The push for a 2018 ballot initiative is expected to take a big step forward within the next few weeks, according to John Truscott, spokesperson for the statewide Michigan Coalition to Regulate Marijuana Like Alcohol.

The Detroit News reports MI Legalize, the group which failed to get the issue on the ballot in 2016, has announced its support of the effort being led by the statewide coalition. The group had opposed early drafts of the 2018 proposal, arguing it favored business interests over citizens.

“We’ve tried to be as inclusive as possible,” Truscott told FOX 17 in an interview last week. “We’ve talked to different folks in the business community, law enforcement, just to give everyone some opportunity to give some input about what they’d like to see in this proposal.”

Truscott says the coalition is hoping to have final petition language approved by the Michigan Bureau of Elections within a few weeks. The collection of signatures could begin as soon as the end of May, he said.

If the language is approved, organizers would have to collect 252,523 signatures within a 180-day window for the initiative to be eligible to be placed on the ballot.

“We’re taking a classic campaign approach to this proposal,” Truscott said, adding much of the final language will mirror language in the state’s newly reworked medical marijuana laws approved by the Legislature last fall.

“There are some very good provisions in the (medical marijuana laws) that protect the public, and provide a very safe way to move forward.”

Truscott declined to provide details of the provision, only saying it will aim to legalize recreational marijuana use and possession in “small amounts” for adults. Individuals would only be allowed to grow a limited number of plants at home, while the state would license businesses and tax marijuana sales, he said.

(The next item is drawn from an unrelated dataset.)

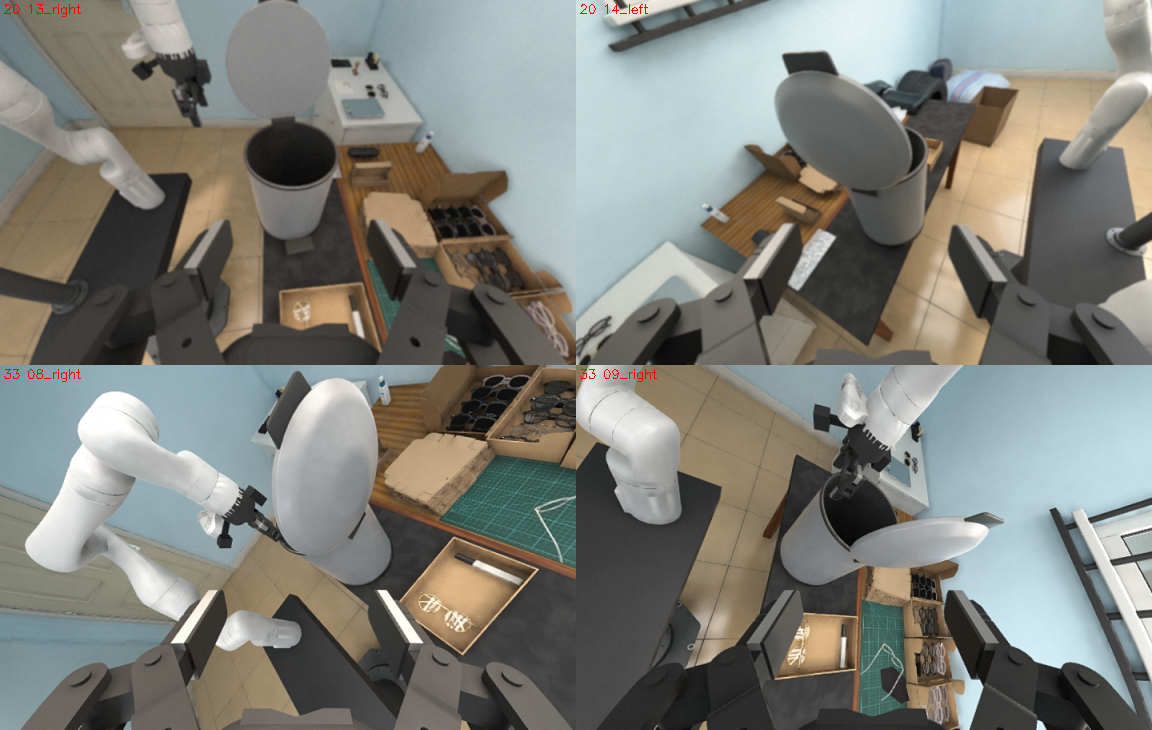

“It will be something that people can look at and say ‘that’s a responsible approach,’” Truscott told FOX 17.

Eight states—Alaska, California, Colorado, Maine, Massachusetts, Nevada, Oregon and Washington—have legalized recreational marijuana use. Thirty states have legalized medical marijuana, Truscott said, citing public opinion showing a growing “wave” of favorable support to end pot prohibition.

“I think 2018 just kind of hits the sweet spot as far as timing with public sentiment,” he told FOX 17.

Right now, the potential ballot initiative does not face any organized opposition, but some current and former law enforcement officials remain opposed to the idea of legalization.

“I have no problem with medical marijuana,” said Rep. Rick Jones, R-Grand Ledge, and former Eaton Co. Sheriff.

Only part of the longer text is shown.